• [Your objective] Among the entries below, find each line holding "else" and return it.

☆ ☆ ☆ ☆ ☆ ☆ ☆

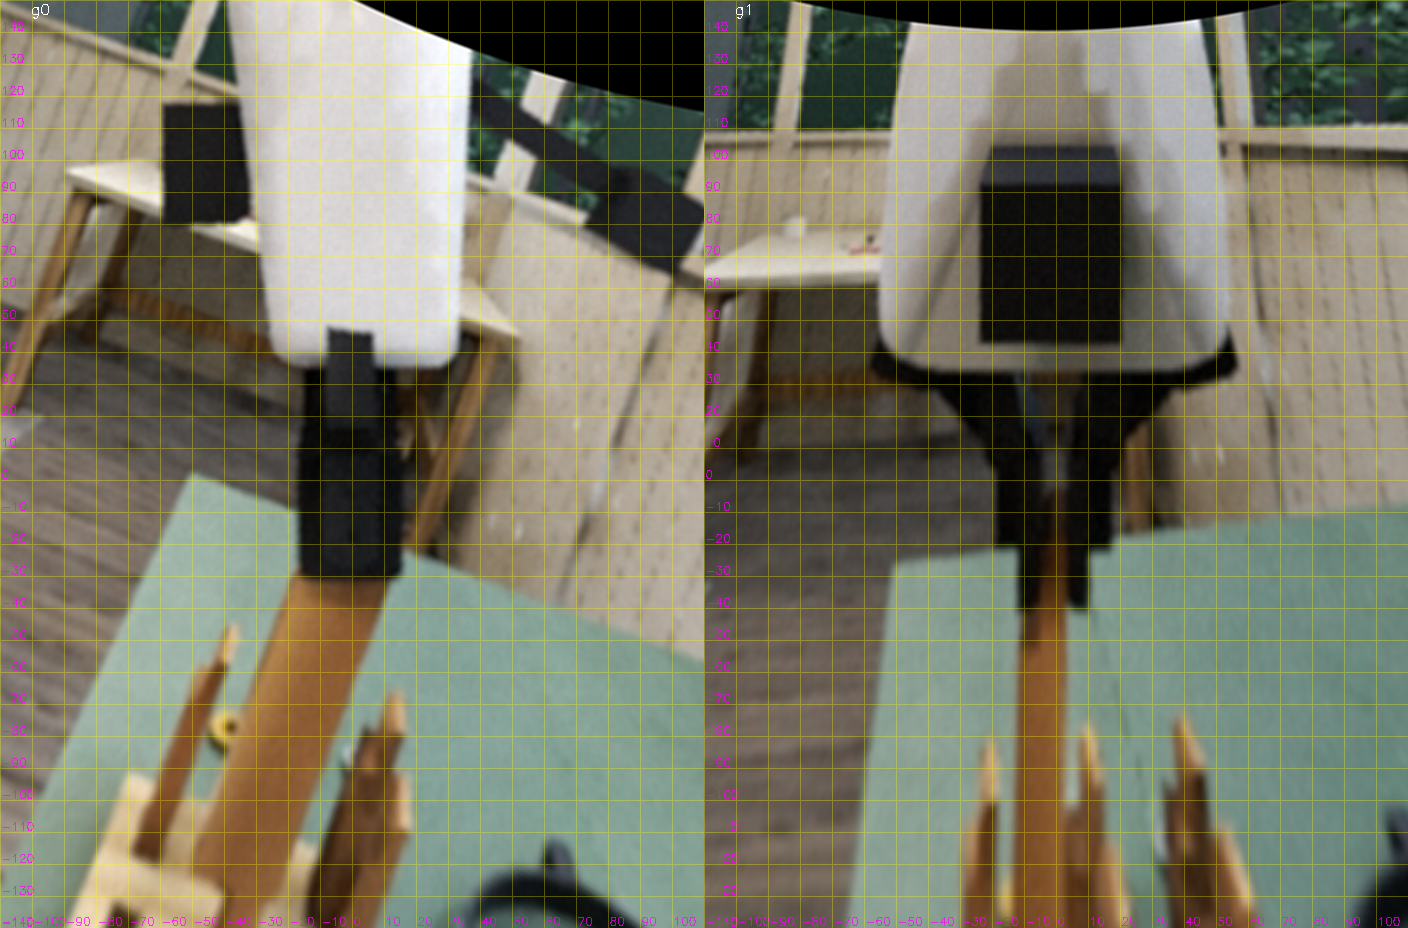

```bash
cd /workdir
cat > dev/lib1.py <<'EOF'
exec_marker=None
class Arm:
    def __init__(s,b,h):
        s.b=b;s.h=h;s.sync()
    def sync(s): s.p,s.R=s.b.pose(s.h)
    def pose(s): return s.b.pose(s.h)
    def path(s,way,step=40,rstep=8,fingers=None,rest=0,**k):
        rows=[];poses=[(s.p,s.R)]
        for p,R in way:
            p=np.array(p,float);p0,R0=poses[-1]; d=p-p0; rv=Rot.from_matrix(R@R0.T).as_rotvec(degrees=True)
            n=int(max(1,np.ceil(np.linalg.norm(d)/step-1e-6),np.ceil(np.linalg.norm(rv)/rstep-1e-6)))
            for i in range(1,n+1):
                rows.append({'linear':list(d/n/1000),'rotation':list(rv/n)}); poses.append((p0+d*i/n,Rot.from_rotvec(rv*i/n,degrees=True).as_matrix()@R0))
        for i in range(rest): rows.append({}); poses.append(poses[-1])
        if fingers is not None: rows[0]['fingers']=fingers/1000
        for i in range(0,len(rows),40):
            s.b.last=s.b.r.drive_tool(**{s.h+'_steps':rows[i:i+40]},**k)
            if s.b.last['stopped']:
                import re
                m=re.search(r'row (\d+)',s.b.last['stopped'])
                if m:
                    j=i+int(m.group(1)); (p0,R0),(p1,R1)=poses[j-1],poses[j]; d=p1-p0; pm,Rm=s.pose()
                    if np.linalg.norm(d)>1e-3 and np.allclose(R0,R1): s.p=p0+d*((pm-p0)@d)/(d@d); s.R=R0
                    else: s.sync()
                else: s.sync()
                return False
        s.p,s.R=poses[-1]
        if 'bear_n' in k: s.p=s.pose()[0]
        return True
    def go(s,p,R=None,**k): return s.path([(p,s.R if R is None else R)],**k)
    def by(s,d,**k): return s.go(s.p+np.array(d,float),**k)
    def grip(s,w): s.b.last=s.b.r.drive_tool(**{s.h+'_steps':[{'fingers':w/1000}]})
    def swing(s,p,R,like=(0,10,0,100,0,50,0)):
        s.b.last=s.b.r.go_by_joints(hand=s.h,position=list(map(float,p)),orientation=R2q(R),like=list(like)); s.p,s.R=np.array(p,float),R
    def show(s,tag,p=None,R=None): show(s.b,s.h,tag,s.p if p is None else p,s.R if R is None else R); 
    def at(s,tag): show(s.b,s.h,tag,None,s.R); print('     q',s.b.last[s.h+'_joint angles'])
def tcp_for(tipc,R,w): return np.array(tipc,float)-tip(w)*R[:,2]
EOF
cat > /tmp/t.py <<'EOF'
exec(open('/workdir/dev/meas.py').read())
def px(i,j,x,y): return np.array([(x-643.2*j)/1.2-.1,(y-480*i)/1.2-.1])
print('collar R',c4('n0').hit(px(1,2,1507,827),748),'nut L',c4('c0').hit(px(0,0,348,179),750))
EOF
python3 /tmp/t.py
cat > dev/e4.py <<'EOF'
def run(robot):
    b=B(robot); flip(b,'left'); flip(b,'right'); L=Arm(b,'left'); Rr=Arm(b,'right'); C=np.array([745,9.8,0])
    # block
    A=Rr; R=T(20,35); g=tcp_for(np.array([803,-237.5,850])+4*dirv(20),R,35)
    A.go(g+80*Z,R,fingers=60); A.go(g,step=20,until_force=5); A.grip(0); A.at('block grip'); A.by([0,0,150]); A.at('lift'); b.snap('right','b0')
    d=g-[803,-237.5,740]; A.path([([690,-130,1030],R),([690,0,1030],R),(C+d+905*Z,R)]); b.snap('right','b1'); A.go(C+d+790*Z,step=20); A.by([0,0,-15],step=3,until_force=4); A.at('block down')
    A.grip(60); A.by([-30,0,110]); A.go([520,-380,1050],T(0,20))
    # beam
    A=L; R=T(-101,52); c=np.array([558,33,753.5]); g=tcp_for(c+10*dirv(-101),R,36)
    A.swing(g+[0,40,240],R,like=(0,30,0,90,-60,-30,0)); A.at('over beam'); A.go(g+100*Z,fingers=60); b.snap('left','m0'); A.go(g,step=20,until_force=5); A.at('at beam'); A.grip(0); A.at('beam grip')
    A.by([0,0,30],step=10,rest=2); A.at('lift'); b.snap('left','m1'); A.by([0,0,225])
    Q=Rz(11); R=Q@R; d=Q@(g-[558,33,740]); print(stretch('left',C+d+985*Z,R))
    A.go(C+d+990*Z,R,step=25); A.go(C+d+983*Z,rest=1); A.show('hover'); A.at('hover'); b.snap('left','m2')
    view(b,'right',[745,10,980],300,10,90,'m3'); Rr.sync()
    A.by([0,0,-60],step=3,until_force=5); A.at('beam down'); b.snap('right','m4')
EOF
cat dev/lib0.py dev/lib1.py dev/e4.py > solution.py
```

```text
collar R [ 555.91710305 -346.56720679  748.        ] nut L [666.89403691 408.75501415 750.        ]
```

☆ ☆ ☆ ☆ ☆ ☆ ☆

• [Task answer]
                    else: s.sync()
                else: s.sync()
    def go(s,p,R=None,**k): return s.path([(p,s.R if R is None else R)],**k)
    def show(s,tag,p=None,R=None): show(s.b,s.h,tag,s.p if p is None else p,s.R if R is None else R); 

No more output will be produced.